How Self-Employment Tax Works
When you work as a freelancer, independent contractor, or sole proprietor, you are responsible for both the employer and employee portions of Social Security and Medicare taxes. This combined 15.3% rate is called self-employment (SE) tax. W2 employees only pay 7.65% — their employer pays the other half.
The SE Tax Calculation
Net SE Income = Gross Income − Business Expenses
SE Tax Base = Net SE Income × 0.9235
SE Tax = SE Tax Base × 0.153
SE Deduction = SE Tax ÷ 2 (deducted from AGI)
Federal Tax = Applied to (Net SE − SE Deduction + Other Income − Standard Deduction)
Maximizing Your Deductions
Every dollar of legitimate business expenses reduces both your SE tax and income tax. Common deductions include home office, equipment, software, professional development, health insurance premiums (above-the-line deduction), and retirement contributions (SEP-IRA allows up to 25% of net SE income).
Quarterly Estimated Taxes
Unlike employees who have taxes withheld, self-employed individuals must pay taxes quarterly. Missing a payment or paying too little can result in IRS underpayment penalties. The safe harbor rule: pay at least 100% of last year's tax liability (110% if your prior year AGI exceeded $150,000) to avoid penalties.
Frequently Asked Questions
Self-employment (SE) tax is Social Security and Medicare taxes for self-employed individuals. The rate is 15.3% (12.4% Social Security + 2.9% Medicare) on 92.35% of net self-employment earnings. W2 employees pay half (7.65%) with employers paying the other half — self-employed pay both sides.
Step 1: Multiply net SE earnings × 0.9235 to get the SE tax base. Step 2: Multiply the base × 0.153 to get SE tax. Step 3: You can deduct half of the SE tax (the employer equivalent portion) from your gross income when calculating federal income tax.

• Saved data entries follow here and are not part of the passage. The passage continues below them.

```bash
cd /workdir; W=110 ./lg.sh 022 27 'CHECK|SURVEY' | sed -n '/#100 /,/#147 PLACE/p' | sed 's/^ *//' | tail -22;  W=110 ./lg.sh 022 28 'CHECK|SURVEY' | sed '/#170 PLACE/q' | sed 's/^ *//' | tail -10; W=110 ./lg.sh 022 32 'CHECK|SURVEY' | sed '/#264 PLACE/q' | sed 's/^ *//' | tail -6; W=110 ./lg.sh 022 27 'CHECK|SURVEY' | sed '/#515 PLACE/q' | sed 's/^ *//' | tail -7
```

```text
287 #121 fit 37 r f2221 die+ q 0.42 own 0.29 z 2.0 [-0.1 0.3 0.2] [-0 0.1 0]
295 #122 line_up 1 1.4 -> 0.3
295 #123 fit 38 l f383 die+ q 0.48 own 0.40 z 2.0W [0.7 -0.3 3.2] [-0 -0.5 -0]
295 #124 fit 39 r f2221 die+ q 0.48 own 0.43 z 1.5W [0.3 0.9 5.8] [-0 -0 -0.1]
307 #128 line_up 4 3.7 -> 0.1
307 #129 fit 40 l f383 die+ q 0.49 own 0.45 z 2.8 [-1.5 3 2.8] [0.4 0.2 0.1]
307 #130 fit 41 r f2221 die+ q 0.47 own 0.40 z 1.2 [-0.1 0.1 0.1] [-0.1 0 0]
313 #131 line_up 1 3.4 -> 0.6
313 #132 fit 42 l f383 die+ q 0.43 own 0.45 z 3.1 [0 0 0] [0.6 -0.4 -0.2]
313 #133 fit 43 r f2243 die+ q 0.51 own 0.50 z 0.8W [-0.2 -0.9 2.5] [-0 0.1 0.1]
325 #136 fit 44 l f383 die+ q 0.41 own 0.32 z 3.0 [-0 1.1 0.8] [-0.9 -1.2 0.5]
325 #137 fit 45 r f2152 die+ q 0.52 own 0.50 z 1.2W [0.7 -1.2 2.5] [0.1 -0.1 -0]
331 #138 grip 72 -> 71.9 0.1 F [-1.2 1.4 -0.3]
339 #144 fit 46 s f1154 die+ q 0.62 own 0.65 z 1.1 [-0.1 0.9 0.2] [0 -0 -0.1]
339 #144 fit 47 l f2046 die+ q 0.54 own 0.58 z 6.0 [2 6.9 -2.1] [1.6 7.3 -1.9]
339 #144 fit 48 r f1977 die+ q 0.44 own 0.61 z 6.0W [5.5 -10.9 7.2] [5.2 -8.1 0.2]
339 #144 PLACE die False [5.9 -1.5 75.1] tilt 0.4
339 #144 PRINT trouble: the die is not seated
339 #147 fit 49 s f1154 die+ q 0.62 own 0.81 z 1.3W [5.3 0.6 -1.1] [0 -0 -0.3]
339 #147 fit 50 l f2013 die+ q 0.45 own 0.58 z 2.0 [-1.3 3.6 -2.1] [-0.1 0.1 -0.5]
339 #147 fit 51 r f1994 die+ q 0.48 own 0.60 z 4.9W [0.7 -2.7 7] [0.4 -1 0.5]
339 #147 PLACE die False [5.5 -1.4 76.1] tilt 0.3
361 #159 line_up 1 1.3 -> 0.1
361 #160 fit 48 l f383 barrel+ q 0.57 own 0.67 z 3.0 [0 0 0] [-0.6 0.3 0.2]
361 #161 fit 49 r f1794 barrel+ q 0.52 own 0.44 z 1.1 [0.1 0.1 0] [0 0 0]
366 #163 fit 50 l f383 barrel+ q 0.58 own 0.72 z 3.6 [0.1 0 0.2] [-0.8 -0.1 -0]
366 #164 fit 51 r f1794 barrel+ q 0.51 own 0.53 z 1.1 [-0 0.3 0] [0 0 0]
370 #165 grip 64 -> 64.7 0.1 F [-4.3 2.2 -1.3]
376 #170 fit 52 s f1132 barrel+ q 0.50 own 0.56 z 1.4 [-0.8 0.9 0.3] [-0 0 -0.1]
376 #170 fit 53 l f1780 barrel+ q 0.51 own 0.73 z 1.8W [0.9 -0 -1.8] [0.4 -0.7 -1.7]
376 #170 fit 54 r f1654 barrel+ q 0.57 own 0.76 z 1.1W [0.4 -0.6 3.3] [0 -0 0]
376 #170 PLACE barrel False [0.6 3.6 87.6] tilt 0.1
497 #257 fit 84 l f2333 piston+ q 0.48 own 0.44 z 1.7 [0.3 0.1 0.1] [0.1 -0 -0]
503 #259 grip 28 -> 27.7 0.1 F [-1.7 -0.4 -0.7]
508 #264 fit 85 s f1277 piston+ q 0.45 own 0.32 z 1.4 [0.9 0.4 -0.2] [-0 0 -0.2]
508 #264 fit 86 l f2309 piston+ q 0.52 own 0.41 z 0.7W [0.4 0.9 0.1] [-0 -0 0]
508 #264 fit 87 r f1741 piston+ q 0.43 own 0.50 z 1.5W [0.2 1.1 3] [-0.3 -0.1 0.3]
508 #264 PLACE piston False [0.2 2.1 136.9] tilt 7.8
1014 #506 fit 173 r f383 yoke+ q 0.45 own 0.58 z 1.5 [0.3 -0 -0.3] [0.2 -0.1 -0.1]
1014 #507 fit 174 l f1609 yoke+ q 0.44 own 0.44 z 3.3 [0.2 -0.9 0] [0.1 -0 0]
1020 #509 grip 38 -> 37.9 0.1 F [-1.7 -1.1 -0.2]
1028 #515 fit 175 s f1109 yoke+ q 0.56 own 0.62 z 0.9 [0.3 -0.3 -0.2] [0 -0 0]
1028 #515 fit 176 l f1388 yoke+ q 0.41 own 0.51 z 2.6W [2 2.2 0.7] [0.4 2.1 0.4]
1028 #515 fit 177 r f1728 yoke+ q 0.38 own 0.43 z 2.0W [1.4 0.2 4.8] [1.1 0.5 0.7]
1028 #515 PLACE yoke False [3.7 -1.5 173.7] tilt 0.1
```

You can deduct 50% of your SE tax as an above-the-line deduction (Schedule SE). This reduces your adjusted gross income (AGI), which in turn reduces your federal income tax. It does not reduce SE tax itself.
Yes — if you expect to owe $1,000 or more in taxes for the year, you must pay quarterly estimated taxes. Due dates are April 15, June 15, September 15, and January 15 of the following year. Failure to pay can result in underpayment penalties.
Common deductible SE expenses: home office, business equipment, vehicle use, professional services (accounting, legal), software subscriptions, business insurance, education, travel, and half of health insurance premiums. Deductions reduce your net SE income and therefore your SE tax.
For 2026, the Social Security wage base is $176,100. The 12.4% Social Security tax only applies to earnings up to this limit. The 2.9% Medicare tax applies to all earnings with no cap. High earners also pay an additional 0.9% Medicare surtax on earnings above $200,000 (single) or $250,000 (married).
States with no income tax: Alaska, Florida, Nevada, New Hampshire (only on dividends/interest), South Dakota, Tennessee, Texas, Washington, Wyoming. Living in one of these states can significantly reduce your total tax burden as a self-employed person.
An S-Corp election can reduce SE tax by allowing you to split income between a salary (subject to payroll taxes) and distributions (not subject to SE tax). This strategy typically saves money once net income exceeds $50,000–$80,000/year. Consult a CPA to evaluate.